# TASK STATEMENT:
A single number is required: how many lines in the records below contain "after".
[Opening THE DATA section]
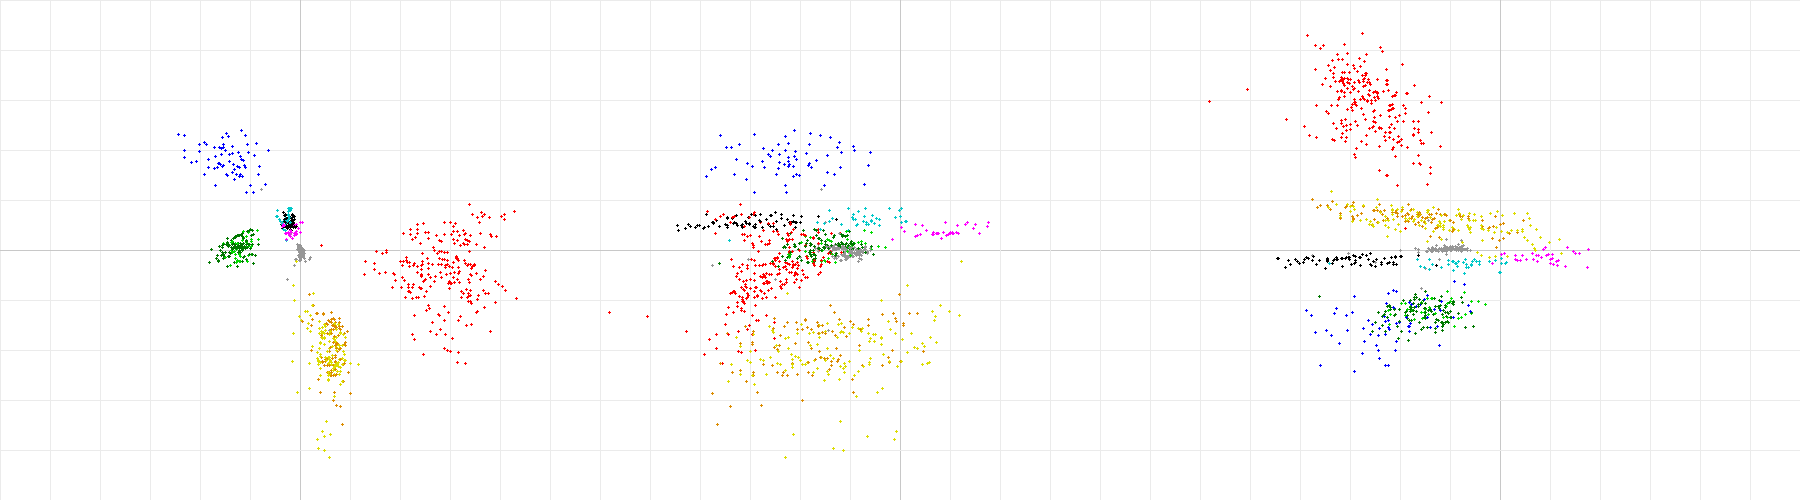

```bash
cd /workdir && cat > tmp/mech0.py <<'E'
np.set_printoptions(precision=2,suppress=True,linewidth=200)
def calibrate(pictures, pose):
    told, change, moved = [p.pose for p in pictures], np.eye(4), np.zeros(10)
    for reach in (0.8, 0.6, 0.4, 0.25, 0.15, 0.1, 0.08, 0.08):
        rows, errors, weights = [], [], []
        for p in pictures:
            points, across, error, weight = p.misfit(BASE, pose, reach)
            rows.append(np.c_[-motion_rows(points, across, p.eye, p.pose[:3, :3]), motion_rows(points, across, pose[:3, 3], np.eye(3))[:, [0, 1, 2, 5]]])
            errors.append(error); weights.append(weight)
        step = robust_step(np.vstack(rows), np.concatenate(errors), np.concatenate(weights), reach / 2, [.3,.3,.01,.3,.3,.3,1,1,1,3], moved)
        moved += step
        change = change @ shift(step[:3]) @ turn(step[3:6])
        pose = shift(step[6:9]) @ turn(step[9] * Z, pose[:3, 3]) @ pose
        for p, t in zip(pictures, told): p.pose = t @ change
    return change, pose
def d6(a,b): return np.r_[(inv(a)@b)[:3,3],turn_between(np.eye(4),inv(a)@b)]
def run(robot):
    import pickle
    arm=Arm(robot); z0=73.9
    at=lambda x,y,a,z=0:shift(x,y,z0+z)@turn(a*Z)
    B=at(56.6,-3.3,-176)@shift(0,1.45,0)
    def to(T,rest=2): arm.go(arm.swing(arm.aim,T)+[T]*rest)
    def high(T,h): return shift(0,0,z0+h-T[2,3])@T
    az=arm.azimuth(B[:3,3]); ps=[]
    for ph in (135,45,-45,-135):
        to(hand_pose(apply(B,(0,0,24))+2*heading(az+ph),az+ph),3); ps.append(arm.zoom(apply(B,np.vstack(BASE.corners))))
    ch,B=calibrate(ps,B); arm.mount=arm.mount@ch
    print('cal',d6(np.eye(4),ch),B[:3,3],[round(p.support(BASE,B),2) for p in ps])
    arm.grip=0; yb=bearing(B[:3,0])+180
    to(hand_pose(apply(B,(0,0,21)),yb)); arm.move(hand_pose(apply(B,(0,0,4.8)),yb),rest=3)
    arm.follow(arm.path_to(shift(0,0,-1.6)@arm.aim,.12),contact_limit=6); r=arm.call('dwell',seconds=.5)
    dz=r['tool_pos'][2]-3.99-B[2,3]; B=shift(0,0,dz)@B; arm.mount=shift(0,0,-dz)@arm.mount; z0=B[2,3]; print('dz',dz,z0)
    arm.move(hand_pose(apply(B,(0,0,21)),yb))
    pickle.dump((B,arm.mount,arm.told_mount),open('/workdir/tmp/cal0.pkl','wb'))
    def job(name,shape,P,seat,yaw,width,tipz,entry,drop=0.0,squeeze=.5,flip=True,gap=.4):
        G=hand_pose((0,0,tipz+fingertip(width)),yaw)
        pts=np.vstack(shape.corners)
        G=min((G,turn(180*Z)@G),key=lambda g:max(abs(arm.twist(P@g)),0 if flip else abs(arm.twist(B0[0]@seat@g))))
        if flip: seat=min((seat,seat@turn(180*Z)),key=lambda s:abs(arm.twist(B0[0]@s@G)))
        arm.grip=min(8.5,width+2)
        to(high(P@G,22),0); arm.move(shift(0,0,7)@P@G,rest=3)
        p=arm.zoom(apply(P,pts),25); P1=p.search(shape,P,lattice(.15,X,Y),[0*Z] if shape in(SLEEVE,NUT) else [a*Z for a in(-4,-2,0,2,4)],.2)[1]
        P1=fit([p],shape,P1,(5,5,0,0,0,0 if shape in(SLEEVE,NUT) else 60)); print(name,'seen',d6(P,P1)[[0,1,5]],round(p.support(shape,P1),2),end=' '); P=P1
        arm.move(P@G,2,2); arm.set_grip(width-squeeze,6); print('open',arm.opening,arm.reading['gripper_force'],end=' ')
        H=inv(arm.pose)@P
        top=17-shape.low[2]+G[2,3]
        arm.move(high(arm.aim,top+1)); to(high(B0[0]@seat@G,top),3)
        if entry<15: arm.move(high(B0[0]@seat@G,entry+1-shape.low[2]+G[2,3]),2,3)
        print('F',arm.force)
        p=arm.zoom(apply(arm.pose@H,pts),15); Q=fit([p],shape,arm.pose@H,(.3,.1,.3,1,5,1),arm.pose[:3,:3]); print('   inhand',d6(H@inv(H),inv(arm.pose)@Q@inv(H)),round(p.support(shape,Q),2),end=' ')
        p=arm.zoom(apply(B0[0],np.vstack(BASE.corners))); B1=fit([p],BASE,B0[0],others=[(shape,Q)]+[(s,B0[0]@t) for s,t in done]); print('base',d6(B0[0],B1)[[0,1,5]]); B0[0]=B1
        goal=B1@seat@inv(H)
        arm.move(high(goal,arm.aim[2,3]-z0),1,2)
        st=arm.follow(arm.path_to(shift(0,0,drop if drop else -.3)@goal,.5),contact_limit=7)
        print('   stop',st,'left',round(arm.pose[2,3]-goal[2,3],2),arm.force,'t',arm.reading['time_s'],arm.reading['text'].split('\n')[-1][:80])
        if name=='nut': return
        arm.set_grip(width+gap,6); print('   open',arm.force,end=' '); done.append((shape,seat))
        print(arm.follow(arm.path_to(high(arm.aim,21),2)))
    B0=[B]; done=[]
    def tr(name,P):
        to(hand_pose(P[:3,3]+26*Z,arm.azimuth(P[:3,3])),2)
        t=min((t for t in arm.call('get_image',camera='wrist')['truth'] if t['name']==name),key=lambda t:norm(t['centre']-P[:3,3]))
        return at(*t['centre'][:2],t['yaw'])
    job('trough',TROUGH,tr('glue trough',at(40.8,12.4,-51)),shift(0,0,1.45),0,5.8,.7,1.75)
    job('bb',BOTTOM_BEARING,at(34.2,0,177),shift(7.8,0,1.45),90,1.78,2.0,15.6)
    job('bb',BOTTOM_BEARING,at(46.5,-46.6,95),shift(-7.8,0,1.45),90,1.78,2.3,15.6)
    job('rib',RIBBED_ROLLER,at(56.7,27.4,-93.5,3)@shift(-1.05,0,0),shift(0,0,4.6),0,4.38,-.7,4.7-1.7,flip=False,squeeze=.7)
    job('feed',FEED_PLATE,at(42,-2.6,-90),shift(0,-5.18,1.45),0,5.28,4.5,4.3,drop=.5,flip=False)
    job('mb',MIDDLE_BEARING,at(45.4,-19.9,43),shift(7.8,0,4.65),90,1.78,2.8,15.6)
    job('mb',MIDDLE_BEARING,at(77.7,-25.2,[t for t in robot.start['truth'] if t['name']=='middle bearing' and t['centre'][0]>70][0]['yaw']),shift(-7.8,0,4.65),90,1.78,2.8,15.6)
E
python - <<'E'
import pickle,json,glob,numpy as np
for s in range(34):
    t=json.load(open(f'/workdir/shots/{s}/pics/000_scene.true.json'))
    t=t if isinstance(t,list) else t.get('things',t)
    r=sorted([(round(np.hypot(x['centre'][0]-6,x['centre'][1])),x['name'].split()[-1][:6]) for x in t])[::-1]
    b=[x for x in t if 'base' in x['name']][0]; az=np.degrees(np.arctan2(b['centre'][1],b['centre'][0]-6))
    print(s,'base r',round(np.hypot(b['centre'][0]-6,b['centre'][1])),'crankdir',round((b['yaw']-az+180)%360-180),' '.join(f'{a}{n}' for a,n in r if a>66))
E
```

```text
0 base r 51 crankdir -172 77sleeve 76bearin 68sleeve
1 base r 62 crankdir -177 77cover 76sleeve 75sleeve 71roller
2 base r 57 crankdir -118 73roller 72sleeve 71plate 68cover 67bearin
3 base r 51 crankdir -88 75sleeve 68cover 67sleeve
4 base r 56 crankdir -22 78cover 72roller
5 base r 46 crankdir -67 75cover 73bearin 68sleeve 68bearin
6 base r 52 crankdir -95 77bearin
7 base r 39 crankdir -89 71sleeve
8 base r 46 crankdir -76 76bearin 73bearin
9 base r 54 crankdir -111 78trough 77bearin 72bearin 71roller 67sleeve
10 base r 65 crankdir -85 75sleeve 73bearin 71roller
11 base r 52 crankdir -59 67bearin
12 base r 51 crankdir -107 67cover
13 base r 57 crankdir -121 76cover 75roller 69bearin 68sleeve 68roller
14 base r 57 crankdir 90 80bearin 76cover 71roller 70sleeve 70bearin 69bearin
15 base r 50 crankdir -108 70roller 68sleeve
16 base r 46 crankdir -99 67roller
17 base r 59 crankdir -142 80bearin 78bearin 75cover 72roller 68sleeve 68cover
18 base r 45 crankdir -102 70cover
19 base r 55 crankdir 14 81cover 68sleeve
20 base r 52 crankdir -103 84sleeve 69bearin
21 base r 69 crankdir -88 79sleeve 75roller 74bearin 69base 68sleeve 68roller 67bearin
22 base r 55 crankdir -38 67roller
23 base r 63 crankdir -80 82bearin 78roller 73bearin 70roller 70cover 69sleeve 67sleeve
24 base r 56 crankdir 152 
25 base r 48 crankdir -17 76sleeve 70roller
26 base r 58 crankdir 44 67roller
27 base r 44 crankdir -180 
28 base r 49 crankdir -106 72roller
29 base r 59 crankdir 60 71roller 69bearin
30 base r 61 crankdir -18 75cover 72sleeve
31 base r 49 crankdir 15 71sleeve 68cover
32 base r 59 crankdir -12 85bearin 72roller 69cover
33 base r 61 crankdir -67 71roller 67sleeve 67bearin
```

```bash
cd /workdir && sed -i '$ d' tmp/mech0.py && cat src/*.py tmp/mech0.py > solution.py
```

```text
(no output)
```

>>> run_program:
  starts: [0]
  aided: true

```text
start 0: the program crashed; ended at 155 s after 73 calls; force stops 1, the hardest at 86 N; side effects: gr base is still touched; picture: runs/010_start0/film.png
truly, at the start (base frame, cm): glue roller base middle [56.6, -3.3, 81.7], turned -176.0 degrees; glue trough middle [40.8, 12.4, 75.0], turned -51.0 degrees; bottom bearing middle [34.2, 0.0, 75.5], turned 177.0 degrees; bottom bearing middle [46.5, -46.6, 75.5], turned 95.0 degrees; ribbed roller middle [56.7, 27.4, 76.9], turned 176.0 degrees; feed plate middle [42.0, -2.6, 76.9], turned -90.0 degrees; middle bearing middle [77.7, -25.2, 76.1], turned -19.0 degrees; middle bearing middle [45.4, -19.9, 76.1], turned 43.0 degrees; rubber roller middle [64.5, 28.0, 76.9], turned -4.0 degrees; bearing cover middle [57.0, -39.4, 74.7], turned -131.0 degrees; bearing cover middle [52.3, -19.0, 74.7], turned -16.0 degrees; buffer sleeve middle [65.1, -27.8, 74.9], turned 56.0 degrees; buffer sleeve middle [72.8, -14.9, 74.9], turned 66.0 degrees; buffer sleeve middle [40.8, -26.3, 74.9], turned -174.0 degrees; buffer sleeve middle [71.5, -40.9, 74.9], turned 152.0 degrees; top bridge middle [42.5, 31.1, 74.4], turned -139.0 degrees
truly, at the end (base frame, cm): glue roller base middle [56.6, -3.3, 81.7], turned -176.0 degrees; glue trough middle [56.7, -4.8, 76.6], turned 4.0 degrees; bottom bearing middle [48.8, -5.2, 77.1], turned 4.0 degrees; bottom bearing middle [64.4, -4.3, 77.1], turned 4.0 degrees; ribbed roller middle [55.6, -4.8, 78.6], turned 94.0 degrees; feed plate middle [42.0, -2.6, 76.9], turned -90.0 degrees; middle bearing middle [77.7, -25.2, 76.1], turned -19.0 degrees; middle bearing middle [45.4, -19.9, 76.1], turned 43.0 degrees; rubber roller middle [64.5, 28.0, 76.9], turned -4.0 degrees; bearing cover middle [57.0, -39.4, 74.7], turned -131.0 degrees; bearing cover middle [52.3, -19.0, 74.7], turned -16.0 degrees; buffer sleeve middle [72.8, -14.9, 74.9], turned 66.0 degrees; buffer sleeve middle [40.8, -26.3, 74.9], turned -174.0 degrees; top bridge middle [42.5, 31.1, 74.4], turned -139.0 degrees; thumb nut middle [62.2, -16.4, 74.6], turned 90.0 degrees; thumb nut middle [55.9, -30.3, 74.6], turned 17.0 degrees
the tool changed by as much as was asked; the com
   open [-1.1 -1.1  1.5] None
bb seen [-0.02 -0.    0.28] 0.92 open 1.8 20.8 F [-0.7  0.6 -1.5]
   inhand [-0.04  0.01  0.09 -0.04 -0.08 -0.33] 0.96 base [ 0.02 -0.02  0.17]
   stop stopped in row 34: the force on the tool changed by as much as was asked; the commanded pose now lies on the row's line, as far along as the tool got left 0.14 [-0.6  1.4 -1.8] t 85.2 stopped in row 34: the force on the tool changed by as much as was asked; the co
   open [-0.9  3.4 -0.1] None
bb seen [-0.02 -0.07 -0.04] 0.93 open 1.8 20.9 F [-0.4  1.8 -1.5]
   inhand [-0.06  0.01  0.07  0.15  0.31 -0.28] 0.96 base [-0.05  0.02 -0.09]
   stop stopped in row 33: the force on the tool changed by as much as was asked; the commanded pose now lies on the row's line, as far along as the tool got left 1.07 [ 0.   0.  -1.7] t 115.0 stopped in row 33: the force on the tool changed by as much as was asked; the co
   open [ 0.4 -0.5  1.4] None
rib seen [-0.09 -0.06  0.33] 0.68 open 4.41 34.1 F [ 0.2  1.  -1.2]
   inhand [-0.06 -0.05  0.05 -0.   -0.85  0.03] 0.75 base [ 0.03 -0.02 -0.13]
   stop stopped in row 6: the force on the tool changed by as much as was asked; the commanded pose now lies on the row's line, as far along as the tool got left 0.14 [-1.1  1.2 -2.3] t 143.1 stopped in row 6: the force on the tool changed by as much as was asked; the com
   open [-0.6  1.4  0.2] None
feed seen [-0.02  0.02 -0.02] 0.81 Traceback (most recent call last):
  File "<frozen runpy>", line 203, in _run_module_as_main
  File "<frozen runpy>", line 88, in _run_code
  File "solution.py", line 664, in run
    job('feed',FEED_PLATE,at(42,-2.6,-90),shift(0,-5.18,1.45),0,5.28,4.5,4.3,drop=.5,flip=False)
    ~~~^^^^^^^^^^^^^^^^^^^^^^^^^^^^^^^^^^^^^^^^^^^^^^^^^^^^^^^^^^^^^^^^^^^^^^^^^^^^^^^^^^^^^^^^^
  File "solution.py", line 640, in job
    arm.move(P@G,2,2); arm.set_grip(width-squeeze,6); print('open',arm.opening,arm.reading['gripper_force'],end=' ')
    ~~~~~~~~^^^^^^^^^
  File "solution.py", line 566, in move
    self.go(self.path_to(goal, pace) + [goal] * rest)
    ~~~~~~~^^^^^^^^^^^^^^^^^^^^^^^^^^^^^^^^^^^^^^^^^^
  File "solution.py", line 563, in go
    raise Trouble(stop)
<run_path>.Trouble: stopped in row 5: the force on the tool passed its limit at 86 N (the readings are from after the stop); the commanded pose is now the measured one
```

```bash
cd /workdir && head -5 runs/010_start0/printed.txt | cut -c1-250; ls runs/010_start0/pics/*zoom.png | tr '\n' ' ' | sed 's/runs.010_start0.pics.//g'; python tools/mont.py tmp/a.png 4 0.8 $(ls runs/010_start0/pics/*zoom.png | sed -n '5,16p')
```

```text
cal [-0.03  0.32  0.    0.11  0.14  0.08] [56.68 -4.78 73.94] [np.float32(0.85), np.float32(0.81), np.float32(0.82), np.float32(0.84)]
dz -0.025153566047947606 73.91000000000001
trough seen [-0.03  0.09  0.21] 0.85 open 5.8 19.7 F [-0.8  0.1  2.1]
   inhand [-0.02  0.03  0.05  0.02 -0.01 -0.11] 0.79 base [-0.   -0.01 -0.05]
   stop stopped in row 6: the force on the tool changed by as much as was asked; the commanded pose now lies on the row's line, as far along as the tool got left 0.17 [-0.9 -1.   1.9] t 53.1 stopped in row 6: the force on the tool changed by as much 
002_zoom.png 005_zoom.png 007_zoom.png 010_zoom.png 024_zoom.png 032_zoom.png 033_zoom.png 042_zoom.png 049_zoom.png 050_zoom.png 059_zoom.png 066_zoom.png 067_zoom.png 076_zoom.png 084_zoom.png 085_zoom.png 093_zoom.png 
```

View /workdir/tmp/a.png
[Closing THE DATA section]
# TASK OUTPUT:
2